Он откашлялся, опершись подбородком на сложенные руки, помолчал, как бы раздумывая. Потом, не глядя на Стефека, продолжал:

— Так их, значит, на этой липе и повесили. И ни один не забоялся, ни-ни, смело шли. А Соня Кальчук, избитая вся, в крови, еще кричала людям, чтобы не боялись, что наши, мол, придут…

Стефек стиснул руки так, что кости захрустели. Староста пододвинул ему махорку и клочок газеты.

— Ты бы закурил. Затянешься дымом, сразу в голове яснее. Вот сколько мы натерпелись и от болезней, и от мороза, и от голода, а уж хуже всего бывало, когда махорки не станет.
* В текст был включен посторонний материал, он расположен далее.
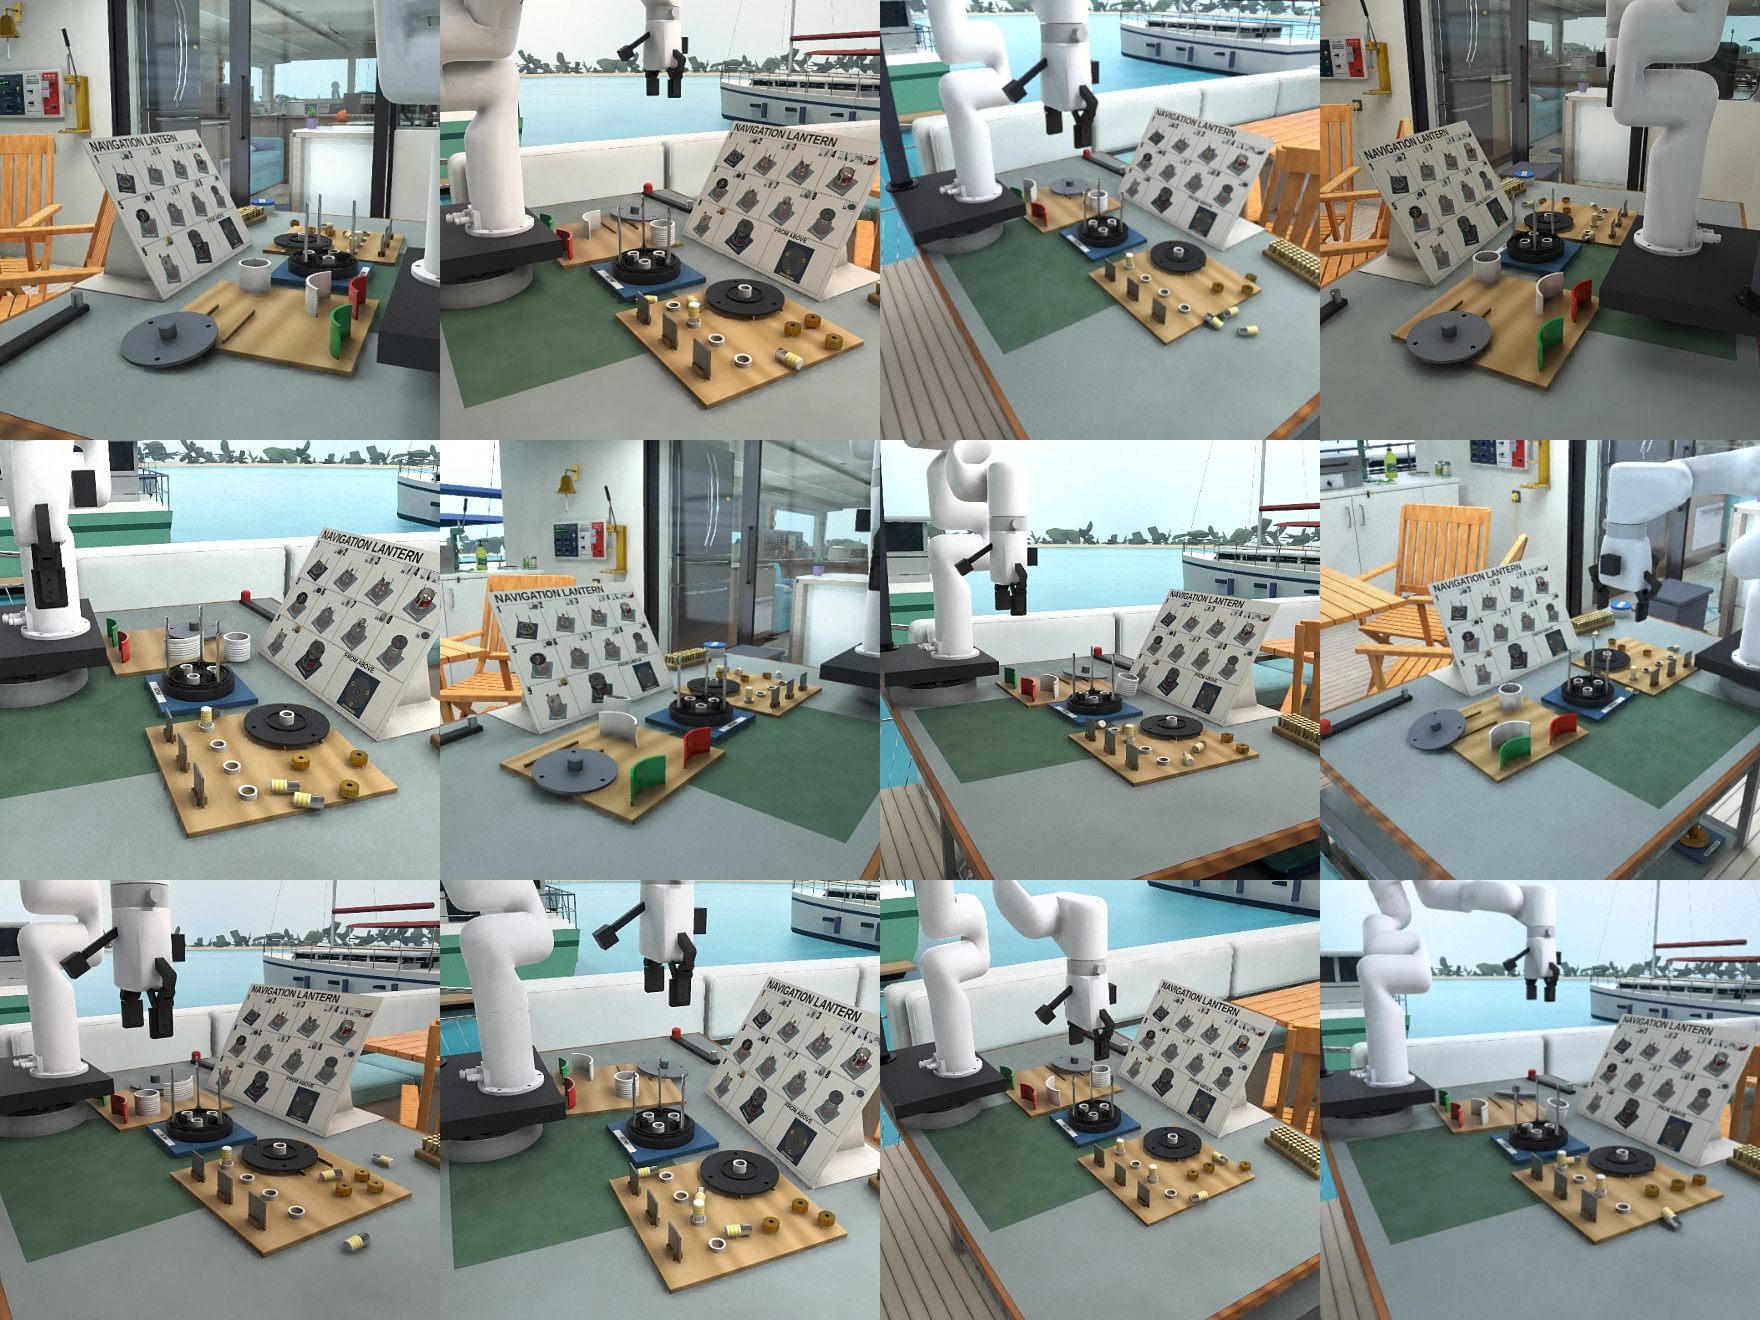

— Я не курю, — хрипло отказался Стефек.

— Правда, ты всегда был некурящий. Ну, на войне которые и некурящие попривыкали. Пить хочется, воды нет — закуришь, полегчает. Есть нечего — закуришь, все не так сосет. Вот и я, когда, бывало, сбегу в лес, — Иванчук-то с отрядом в это время ушел куда-то, так я один, как волк, по этому лесу бродил. И прямо скажу, голод человек выдержит, не так это страшно, особенно летом — ягоды, грибы, а то рыбку вытащишь из какой лужицы… А без табаку, вот это уж, можно сказать, трудно выдержать. Листьев, бывало, насушу, да что с того? Только вонь одна, да и в желудке тянет, а нутро не обманешь, оно знает — что́ махорка, а что́ сено. У партизан, у тех трофейный табак был, а мне откуда взять? Потом мне еще раза два приходилось в лес уходить… Так и вышло, что я и не воевал и дома не сидел. А Петр — тот все время в лесу, с первого дня, как гитлеровцы навалились, пока наши не пришли. А потом сейчас же в армию, теперь уж, наверно, далеко… Чуть бы раньше ты пришел, и с Петром бы повидался.

Стефек понимал, что староста пытается переменить разговор. Но ему нужно было услышать еще раз.

— Значит, били ее перед смертью? — спросил он чужим голосом.

Староста перебирал крошки махорки на столе.

— Соню? Били… Потому, в избе ее не было, в зарослях поймали…

Степенно, не спеша, староста рассказывает, как было дело. Весь тот день. С минуты, когда он проснулся от криков и немецкой команды — и до конца. Как пришли, как сгоняли людей, как вешали.

Стефек барабанит пальцами по столу. Что же такое человек, что он может это выдержать, не сойдет с ума, не выбежит с криком из избы, не падет трупом на дороге? О ком рассказывает староста? О каком диком, неслыханном случае?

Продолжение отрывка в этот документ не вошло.